Grumet: Super Congress Needs to Finish Panels Work
In the weeks since the failure of the Joint Committee on Deficit Reduction, U.S. debt has grown by roughly $40 billion.
At a time of great anxiety about the future of our nation, one thing is painfully clear. Absent Congressional action, our indebtedness will increase inexorably until the point that our society will be forced to change in ways that are neither gradual nor graceful.
In both its creation and ultimate demise, the super committee offers useful insights that Congressional leadership must consider in the months ahead. Formally named the Joint Select Committee on Deficit Reduction, the nickname “super committee” was coined because the 12 participants were endowed with legislative “superpowers.”
Unlike the regular Congress that bogs itself down with intractable obstacles, the dynamic dozen was assured that any consensus would receive a speedy vote in both chambers, with success determined by simple majorities. Next, the super committee was created with the expectation that Democrats and Republicans would rely on a shared expert staff and actually spend time together negotiating in good faith. Finally, the super committee was engendered with a consequence for failure via the dastardly sequester.
As we all know, even with these advantages, the super committee was not up to the task. While views differ over whether committee members were picked from diverse factions to craft a politically viable solution or defend party-line positions, many members engaged in detailed negotiation and advanced serious proposals.
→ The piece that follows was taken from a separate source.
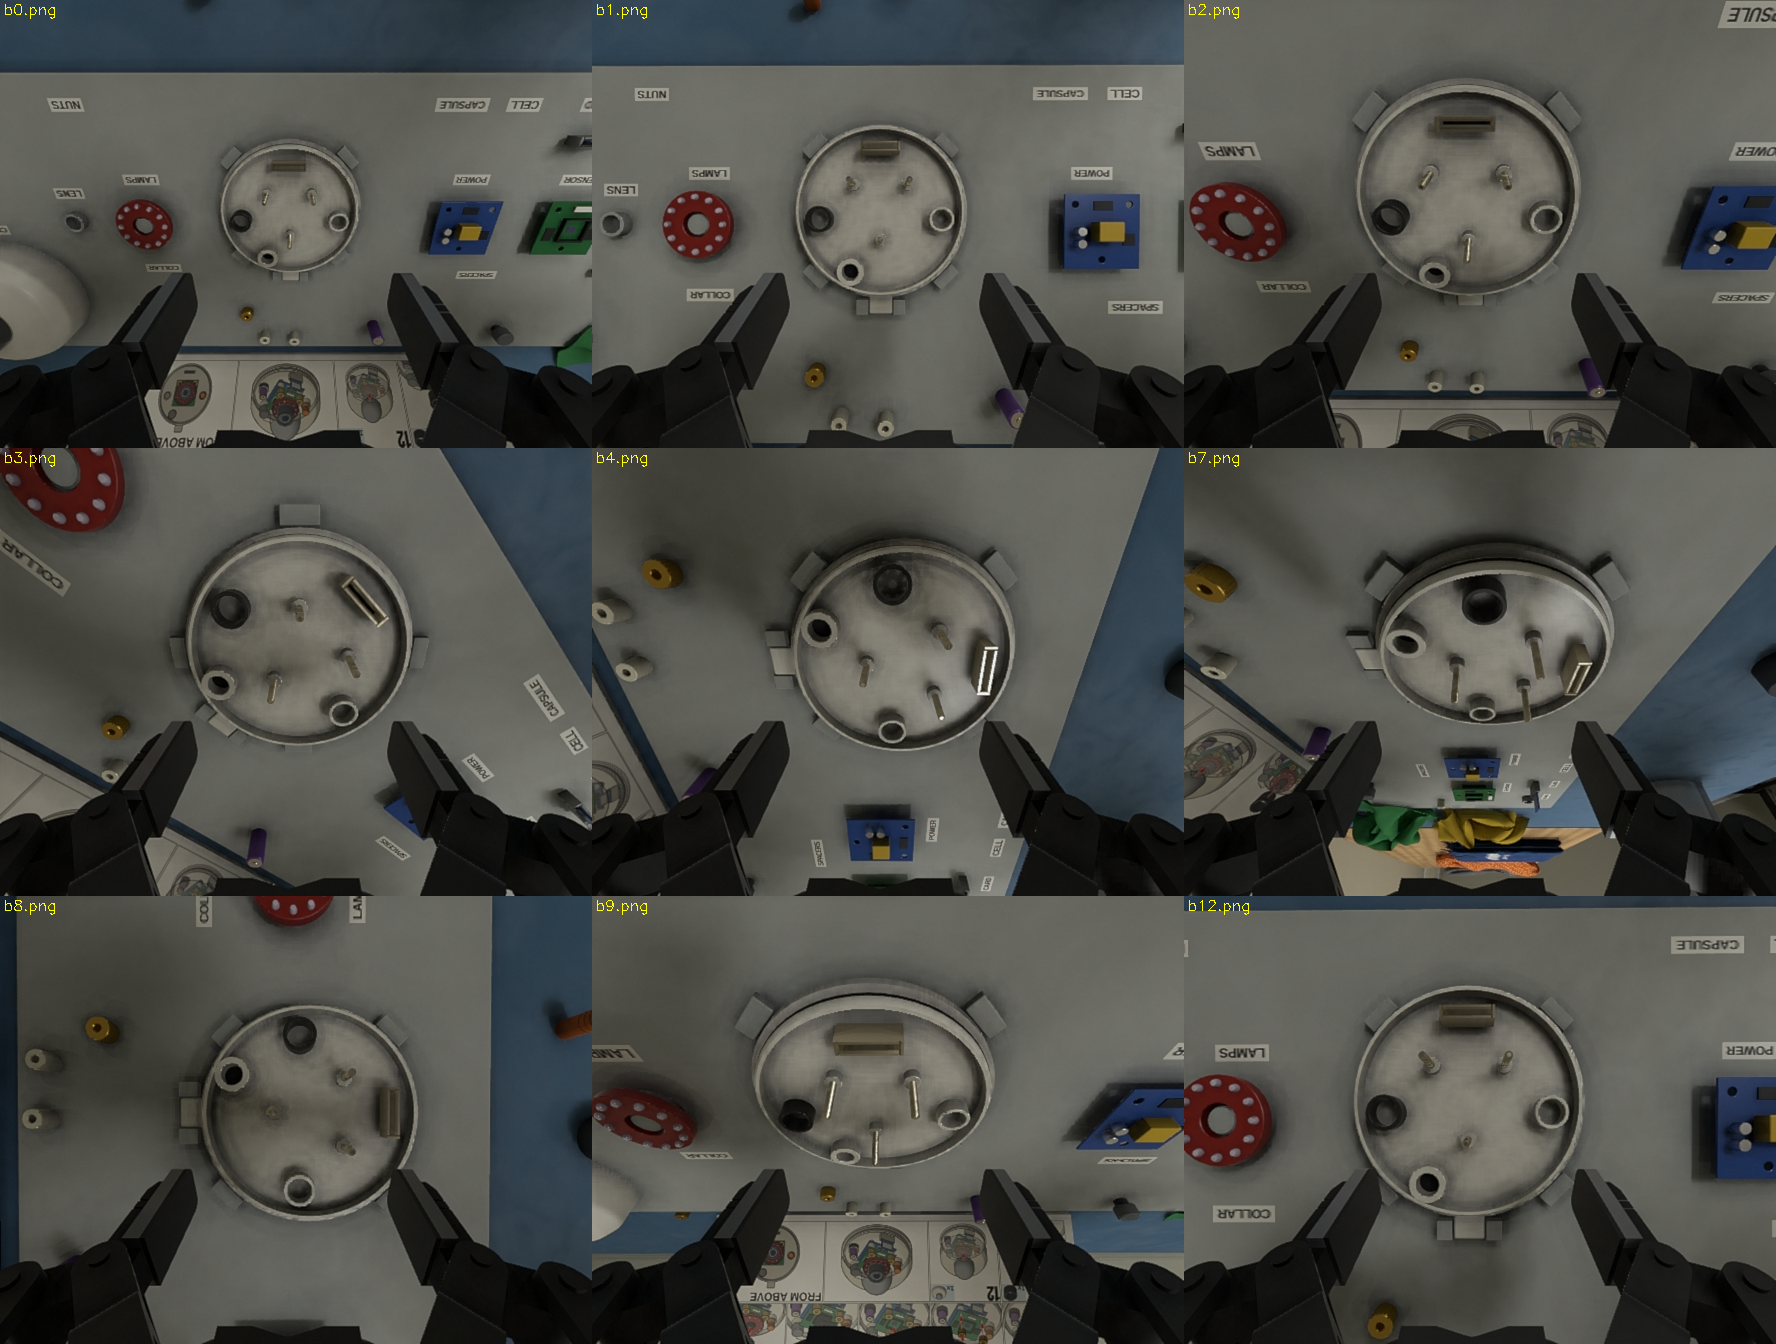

When Congress ultimately confronts our debt crisis, many of the key agreements will reflect the work of the super committee.
When diagnosing the super committee’s failure, much attention has been given to the challenges of electoral partisanship and base-driven ideological discord. To varying degrees, these challenges are embedded in our democracy and not likely to change anytime soon.
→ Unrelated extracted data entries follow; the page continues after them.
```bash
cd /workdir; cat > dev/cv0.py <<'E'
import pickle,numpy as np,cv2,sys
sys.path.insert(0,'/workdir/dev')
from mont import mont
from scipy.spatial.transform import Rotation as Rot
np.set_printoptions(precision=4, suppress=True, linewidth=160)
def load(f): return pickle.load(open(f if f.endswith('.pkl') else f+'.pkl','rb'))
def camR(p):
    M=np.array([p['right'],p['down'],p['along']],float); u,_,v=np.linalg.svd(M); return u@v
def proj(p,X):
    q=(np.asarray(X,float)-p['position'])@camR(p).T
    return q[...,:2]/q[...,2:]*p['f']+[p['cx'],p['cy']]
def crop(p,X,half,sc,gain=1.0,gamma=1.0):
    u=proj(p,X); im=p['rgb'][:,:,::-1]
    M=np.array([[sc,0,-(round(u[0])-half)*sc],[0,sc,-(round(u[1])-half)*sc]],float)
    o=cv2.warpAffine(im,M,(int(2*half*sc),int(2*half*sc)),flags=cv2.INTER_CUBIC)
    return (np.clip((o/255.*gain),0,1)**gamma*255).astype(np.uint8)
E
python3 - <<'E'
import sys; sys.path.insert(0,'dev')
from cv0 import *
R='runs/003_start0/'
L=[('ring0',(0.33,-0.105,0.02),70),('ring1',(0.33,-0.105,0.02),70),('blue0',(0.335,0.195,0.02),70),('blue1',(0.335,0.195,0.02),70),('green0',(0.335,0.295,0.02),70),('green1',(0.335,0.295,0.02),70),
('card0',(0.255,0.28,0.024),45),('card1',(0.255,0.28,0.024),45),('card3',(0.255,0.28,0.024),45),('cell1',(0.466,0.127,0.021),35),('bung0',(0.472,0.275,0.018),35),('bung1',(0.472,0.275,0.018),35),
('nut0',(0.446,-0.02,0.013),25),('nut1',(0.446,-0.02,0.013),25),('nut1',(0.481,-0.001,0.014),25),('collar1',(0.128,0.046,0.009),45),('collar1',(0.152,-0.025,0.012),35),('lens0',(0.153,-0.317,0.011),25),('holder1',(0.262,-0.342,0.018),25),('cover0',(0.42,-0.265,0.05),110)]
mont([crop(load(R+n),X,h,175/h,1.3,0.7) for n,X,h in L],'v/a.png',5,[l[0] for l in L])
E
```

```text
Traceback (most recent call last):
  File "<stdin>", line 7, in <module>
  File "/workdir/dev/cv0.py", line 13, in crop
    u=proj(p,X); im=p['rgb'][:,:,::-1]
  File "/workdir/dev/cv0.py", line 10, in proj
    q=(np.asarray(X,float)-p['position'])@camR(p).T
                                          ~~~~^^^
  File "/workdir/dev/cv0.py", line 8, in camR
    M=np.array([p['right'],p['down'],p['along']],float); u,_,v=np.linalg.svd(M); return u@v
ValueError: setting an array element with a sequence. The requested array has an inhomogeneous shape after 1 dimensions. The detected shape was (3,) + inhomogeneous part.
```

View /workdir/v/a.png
However, there is another more mundane and curable factor that undermined the super committee’s chances: 98 percent of the Congress, including numerous committee chairmen, did not want to be left out of the action. It is one thing to uniquely empower a special committee to circumvent the parochial imperatives of every Member to oppose closing military bases in their districts. It is completely different to delegate the future of the country to just 2 percent of the Congress, a group lacking the infrastructure, procedures and time to craft a comprehensive solution.
There is a better approach. Congressional leadership has the complete authority to create a super Congress with the heroic traits commonly attributed to the greatest democracy in the world — a process that enables forceful and substantive disagreements to yield functional solutions.
The keys to unlocking a fiscal solution are well-known. Congress must generate bipartisan support to reform Medicare and tax policy in ways that gradually reduce spending and increase revenue. As demonstrated by the Bowles-Simpson and Bipartisan Policy Center’s Domenici-Rivlin efforts, these solutions require thoughtful design and collaboration without violating our social contract or affronting the core incentives to compete, strive and innovate that are fundamental to our values and economic strength.
Toward this end, majority leaders should ensure that the minority parties have meaningful opportunities to offer and debate amendments on any debt legislation. Minority leaders should commit to limit the use of tactical procedures to delay action or require supermajorities. Leadership must shift the current incentives and encourage members to work publicly and privately to identify areas of agreement on entitlements and taxes. At a minimum, leadership must encourage members to simply interact with one another.
While it is unlikely that Congress can pass comprehensive legislation before the 2012 elections, they can’t afford to waste the next year. Historically, on issues of this magnitude, leadership must step in to craft the compromise. However, committees of jurisdiction should be instructed to hold hearings throughout 2012 and generate the legislative proposals that form the basis of the ultimate package. If the balance of power does not shift decisively, Congressional action is possible during the 2012 lame-duck session.
Finally, Congressional leadership must take greater responsibility for explaining the consequences of inaction to an anxious but largely uninformed public.
The powers afforded to the super committee were hardly extraordinary. In fact, they represent the rudiments of the legislative process. Instead of passing another law designed to work around its self-imposed dysfunction, Congress should rediscover the basic tools and traditions it has used to overcome prior challenges and get to work. If joined by a committed and engaged president, our system, despite its flaws, can solve this problem before it’s too late.
Jason Grumet is president of the Bipartisan Policy Center.